Death toll rises in worsening Venezuela unrest
Three people killed as protesters take to the streets around the country, with opposition demanding early elections.
Three people have been killed during another day of protests in Venezuela, state television reported, bringing the number of deaths in this month’s political unrest to 24.
Anti-government protests entered a fourth week on Monday with mass sit-ins to press for early elections. Rival protests were also held.
A 42-year-old man who worked for local government in the Andean state of Merida died from a gunshot in the neck at a rally in favour of President Nicolas Maduro‘s government, the state ombudsman and prosecutor’s office said.
Another 54-year-old man died after being shot in the chest during a protest in the western agricultural state of Barinas, the state prosecutor’s office added without specifying the circumstances.
An opposition party, Justice First, said the protest the man was in was against Maduro when it was targeted by pro-government “paramilitaries”.
The latest deaths come amid a month of protests that have sparked politically-motivated shootings and clashes between security forces armed with rubber bullets and tear gas and protesters wielding rocks and Molotov cocktails.
According to a Reuters count, 11 of those killed have died during night-time looting.
The opposition’s main demands are for early elections, the release of jailed activists and autonomy for the opposition-led Congress.
But protests are also fuelled by the crippling economic crisis in the oil-rich nation of 30 million people.
Maduro’s government accuses foes of seeking a violent coup with US assistance.
READ MORE: Venezuela’s crisis explained from the beginning
Demonstrators on Monday wore the yellow, blue and red colours of Venezuela’s flag and held signs denouncing shortages, inflation and violent crime as they chanted: “This government has fallen!”
In the capital, they streamed from several points on to a major highway where hundreds of people sat, carrying bags of supplies, playing card games, and shielding themselves from the sun with hats and umbrellas.
In western Tachira, at another of the sit-ins planned for all of Venezuela’s 23 states, some played the board-game Ludo in the street, while others played football or enjoyed street theatre.
At protests in southern Bolivar state, a university professor gave a lecture on politics while some people sat down to play Scrabble and others cooked soup over small fires in the streets.

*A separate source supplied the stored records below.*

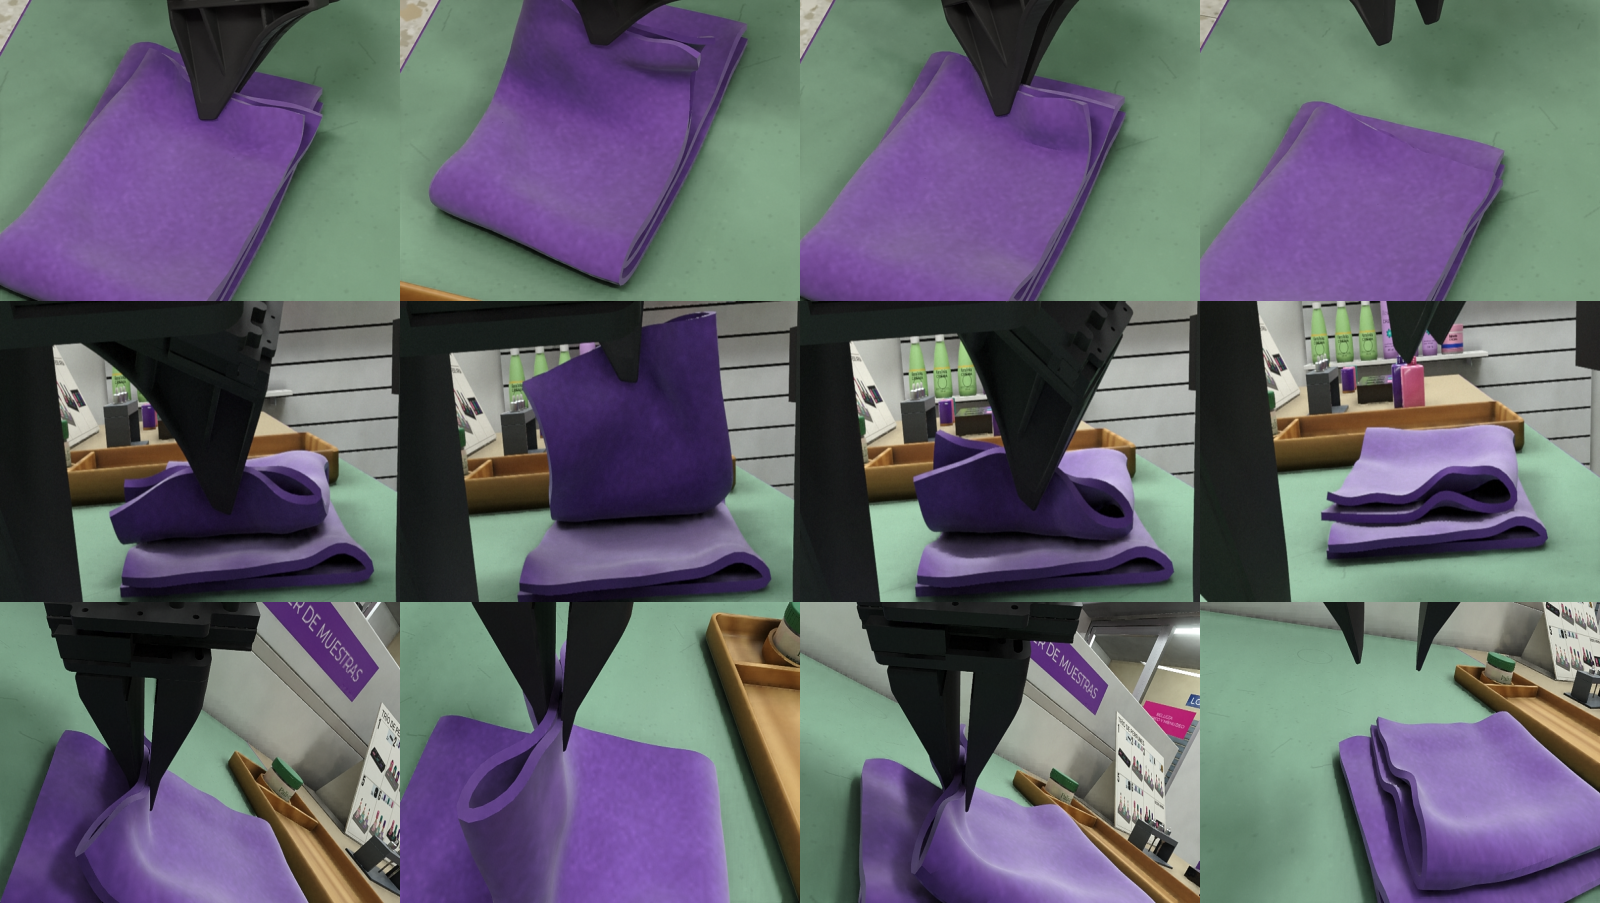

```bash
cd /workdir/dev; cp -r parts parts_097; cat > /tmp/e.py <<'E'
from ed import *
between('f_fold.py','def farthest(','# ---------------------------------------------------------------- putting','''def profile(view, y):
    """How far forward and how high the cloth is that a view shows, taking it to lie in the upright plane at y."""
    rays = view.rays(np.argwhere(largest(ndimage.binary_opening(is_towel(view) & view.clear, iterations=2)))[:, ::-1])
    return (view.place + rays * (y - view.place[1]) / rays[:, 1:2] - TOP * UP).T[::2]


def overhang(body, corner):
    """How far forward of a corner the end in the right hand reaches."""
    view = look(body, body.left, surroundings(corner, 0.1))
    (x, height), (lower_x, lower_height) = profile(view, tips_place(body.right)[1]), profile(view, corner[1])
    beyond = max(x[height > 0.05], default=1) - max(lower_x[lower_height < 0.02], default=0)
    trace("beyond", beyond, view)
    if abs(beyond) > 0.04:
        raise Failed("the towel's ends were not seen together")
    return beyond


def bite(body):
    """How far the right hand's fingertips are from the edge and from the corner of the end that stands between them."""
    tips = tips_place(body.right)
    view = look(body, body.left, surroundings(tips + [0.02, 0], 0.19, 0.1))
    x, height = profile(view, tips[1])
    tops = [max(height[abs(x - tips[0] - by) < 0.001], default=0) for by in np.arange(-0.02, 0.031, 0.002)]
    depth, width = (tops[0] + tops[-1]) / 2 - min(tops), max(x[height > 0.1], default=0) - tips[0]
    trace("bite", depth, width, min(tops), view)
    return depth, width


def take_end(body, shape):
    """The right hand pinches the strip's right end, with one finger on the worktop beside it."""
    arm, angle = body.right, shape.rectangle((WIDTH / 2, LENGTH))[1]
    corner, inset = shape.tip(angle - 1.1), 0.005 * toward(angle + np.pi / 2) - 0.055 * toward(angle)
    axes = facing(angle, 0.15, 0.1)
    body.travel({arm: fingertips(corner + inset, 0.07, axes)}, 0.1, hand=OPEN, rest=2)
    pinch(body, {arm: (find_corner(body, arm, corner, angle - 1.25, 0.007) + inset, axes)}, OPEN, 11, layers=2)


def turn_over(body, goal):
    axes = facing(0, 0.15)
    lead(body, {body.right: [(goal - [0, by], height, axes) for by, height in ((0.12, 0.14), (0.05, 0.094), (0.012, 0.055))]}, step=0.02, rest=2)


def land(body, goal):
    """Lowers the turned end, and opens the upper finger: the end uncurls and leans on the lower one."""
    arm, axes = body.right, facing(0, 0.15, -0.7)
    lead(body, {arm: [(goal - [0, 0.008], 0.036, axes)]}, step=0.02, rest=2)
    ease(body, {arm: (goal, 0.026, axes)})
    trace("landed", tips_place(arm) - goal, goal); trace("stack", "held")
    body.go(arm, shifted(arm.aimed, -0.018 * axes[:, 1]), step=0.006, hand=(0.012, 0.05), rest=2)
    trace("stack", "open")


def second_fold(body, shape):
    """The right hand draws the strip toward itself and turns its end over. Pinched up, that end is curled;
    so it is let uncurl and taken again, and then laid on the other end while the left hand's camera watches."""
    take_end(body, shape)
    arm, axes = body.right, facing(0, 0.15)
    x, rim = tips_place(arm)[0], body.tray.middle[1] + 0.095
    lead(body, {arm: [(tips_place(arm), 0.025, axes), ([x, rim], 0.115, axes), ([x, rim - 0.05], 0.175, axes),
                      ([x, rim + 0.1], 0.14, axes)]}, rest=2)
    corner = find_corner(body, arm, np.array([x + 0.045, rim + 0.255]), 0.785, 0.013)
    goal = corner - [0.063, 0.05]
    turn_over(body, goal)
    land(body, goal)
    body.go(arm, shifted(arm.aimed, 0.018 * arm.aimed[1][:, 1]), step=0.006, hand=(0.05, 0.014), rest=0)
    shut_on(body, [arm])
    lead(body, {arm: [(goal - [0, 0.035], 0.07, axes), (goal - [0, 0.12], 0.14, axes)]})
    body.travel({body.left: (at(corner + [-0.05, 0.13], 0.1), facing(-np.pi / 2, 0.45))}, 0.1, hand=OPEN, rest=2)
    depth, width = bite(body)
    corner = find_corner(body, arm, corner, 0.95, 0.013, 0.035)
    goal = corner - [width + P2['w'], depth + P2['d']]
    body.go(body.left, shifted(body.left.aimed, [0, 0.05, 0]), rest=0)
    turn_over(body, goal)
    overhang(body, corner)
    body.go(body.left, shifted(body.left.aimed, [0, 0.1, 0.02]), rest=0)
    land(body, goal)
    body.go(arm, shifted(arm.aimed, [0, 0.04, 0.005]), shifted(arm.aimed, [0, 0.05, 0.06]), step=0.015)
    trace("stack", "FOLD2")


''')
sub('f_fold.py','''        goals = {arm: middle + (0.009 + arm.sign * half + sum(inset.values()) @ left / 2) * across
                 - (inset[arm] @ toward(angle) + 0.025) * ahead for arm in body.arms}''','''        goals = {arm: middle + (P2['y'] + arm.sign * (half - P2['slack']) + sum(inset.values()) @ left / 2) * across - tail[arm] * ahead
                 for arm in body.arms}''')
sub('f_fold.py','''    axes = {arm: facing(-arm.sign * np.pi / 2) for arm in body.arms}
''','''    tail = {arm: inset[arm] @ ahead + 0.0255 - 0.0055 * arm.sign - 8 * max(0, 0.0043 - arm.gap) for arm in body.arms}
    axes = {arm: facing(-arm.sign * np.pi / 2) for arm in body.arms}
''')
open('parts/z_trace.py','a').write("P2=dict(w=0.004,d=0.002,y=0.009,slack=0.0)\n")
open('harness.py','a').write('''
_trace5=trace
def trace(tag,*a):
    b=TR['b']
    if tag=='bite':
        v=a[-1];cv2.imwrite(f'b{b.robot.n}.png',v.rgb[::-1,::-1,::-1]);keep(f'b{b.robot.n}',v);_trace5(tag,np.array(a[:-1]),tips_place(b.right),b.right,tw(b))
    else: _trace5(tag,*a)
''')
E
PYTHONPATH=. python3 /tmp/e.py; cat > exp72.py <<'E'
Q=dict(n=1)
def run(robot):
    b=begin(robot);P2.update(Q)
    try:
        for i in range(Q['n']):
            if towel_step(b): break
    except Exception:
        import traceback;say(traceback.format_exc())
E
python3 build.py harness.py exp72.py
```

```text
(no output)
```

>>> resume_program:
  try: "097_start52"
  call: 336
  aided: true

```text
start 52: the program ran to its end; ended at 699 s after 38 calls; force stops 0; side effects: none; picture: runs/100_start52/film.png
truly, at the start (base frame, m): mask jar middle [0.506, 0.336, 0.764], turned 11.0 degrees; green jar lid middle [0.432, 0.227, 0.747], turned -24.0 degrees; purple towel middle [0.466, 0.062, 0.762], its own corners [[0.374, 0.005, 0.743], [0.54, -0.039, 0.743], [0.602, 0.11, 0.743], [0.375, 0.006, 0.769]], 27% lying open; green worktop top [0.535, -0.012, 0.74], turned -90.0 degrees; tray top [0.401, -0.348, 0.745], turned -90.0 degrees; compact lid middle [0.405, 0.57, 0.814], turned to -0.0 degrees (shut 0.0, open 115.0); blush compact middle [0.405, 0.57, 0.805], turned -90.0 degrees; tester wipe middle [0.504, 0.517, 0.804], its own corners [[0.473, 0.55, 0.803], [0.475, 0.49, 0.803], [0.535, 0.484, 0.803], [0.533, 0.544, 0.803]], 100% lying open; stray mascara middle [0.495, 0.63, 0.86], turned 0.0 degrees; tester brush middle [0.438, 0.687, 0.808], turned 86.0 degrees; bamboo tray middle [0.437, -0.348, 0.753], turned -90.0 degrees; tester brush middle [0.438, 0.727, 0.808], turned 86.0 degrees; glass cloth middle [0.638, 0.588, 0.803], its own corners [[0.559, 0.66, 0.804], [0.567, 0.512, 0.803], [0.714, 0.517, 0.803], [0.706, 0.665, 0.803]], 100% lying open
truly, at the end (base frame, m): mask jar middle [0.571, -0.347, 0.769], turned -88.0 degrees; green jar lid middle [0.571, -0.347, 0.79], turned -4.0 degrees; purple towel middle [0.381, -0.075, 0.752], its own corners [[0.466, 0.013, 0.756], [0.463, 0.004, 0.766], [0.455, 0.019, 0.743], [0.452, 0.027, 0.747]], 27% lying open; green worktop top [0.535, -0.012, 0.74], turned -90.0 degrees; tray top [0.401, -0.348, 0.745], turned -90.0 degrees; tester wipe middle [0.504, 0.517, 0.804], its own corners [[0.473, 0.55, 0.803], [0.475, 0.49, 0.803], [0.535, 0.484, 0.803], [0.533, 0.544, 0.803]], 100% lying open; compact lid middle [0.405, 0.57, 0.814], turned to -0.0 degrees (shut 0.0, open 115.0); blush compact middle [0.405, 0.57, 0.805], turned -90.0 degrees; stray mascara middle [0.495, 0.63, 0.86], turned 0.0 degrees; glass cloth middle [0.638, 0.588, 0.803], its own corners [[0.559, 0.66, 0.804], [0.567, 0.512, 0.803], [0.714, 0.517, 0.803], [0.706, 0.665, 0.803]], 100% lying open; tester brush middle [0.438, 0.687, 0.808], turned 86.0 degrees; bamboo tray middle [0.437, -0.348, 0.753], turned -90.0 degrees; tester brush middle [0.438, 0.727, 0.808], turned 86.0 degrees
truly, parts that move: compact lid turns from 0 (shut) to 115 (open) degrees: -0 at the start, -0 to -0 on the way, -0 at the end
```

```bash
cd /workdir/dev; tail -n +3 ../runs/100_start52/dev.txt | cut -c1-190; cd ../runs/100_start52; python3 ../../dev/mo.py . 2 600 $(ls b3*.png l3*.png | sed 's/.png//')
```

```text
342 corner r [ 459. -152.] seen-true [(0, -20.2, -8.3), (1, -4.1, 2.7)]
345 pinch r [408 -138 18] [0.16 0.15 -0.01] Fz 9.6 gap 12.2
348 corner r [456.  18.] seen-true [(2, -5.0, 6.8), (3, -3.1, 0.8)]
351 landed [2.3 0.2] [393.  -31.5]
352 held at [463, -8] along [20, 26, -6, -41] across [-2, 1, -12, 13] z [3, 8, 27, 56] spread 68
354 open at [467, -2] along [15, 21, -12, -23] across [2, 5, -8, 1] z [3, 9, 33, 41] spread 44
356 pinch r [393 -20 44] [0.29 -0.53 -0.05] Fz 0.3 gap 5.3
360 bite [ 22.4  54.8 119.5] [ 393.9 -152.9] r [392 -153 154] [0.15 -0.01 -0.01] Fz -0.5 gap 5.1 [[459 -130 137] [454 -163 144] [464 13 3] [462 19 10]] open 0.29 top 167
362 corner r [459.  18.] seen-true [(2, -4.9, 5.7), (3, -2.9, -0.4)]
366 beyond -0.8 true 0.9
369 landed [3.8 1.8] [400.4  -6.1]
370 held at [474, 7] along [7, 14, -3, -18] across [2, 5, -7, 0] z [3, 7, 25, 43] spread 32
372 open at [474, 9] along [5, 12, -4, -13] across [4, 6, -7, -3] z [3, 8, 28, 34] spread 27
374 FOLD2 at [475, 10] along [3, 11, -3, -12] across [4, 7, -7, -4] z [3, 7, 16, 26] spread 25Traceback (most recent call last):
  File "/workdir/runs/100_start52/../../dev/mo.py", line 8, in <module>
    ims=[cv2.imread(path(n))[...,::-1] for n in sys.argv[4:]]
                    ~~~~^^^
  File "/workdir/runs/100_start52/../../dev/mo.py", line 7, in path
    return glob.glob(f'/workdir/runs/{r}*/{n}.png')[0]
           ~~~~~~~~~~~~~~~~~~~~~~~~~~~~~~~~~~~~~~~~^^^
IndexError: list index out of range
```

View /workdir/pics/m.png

“In the morning they appear peaceful, in the afternoon they turn into terrorists and at night bandits and killers,” senior Socialist Party official Diosdado Cabello said. “Let me tell them straight: we’re not going, Nicolas [Maduro] is not going.”
The unrest is Venezuela’s worst since 2014 when 43 people died in months of mayhem sparked by protests against Maduro, the 54-year-old successor to late leftist leader Hugo Chavez.
The latest protests began when the pro-government Supreme Court assumed the powers of the opposition-controlled Congress. The court quickly reversed course, but its widely condemned move still galvanised the opposition.
The government’s disqualification from public office of two-time presidential candidate Henrique Capriles, who would be an opposition favourite to replace Maduro, gave further impetus to the demonstrations.